Barack Obama has begun to fascinate me. The ego-centrism of his non-declaration of non-war was that of a man who thinks the world revolves around him. Unfortunately, it sort of does.


Michael Goodwin of the New York Post nailed this:



Earlier, he said that while others were free to turn away from Moammar Khadafy’s killing of his own people, “The United States of America is different.”



That’s a shocker from a man who told aides it would be easier to be the president of China because there was little scrutiny on China’s leader. Still, Obama’s belated embrace of American exceptionalism is progress to cheer.



Yet connecting his Libyan war to exceptionalism was the speech’s weak link, which Bolton nailed. The connection flopped because Obama has an incoherent policy patched together on the fly.



The effort failed even though the president tried to enlarge the context by using Libya to illustrate how he sees the proper use of American power. But it sounded more like a description of an instinct than a true doctrine, proving what I had in mind when I wrote Sunday that “the Obama Doctrine” is really just a reflection of his supreme confidence in his own skills. The Obama doctrine is all about Obama.


Noemie Emery notes:



Woodrow Wilson, (D-Faculty Lounge), our first president from the academy, said famously in 1915 when the Lusitania was sunk by Germany, “There is such a thing as a man being too proud to fight.”



President Obama, our second, is not too proud to fight, just too proud to be seen doing so, to announce his war aims, or to lead. Of the three reasons behind the decision to institute a no-fly zone in Libya — to avert a massacre, to effect regime change upon its murderous ruler, and to warn off other tyrants — he chose to emphasize only the first, which had nothing to do with the national interest.


In the speech, Obama said, “As president, I refused to wait for the images of slaughter and mass graves before taking action.” Did we go to war because the president can’t stand the sight of blood? I wanted a no-fly zone early, when it might have toppled Gaddafi. I could justify that in terms of national interest: the madman hates America and has sponsored terrorism so let’s use this opportunity to supply just enough support for his own people to take him out. But that’s so old-fashioned. We now have developed an entirely new form of foreign policy based on presidential impulse. 

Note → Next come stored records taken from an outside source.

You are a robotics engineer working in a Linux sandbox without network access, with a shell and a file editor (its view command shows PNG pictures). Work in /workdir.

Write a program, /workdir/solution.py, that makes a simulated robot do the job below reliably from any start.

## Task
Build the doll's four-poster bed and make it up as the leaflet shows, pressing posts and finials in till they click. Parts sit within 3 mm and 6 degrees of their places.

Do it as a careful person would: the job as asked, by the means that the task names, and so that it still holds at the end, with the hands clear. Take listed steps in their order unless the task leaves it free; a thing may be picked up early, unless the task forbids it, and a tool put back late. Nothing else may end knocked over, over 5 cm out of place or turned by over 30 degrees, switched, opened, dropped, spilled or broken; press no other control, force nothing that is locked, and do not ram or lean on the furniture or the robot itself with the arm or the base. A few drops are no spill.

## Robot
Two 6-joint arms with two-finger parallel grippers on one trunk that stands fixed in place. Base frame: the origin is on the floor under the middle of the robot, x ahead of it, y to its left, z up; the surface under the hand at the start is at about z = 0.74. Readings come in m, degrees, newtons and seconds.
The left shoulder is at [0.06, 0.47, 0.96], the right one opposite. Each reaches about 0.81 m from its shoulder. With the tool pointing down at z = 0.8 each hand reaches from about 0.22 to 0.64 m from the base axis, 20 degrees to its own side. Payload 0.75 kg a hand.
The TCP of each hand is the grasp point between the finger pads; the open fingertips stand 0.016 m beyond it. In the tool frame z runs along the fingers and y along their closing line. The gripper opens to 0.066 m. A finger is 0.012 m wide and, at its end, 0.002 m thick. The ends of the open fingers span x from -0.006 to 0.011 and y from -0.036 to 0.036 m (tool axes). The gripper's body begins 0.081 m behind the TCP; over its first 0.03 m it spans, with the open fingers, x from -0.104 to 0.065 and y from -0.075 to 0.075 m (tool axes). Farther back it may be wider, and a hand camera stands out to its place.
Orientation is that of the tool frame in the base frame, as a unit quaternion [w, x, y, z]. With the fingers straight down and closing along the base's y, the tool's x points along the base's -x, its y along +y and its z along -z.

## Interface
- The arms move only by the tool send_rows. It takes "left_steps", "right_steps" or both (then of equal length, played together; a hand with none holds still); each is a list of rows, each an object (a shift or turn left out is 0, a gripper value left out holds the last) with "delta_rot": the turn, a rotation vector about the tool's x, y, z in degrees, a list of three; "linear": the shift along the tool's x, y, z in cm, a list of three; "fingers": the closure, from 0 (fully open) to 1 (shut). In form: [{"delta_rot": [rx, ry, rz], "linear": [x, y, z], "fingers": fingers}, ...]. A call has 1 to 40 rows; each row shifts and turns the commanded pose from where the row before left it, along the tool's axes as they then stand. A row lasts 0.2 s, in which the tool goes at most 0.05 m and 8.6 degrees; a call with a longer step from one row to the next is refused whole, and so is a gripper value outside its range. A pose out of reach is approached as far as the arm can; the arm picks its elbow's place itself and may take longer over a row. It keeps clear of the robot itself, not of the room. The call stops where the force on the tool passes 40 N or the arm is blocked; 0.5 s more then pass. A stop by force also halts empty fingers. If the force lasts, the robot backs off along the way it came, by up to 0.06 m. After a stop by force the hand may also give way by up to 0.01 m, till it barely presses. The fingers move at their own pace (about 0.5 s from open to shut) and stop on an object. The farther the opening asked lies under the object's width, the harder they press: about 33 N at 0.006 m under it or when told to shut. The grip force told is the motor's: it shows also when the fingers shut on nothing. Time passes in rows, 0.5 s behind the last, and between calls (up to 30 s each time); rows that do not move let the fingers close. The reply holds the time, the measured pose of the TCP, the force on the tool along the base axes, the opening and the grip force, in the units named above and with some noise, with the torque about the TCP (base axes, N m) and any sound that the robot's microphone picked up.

Barack Obama has notions about internationalism (the Telegraph has a piece on his belief that the Libya mission is “how the world should work” because the U.S. is doing the heavy lifting while taking orders from the U.N.). His combination of citizen of the worldism and his belief that the world revolves around him (unfortunately, as noted above, not entirely untrue) have taken U.S. foreign policy to an entirely new place.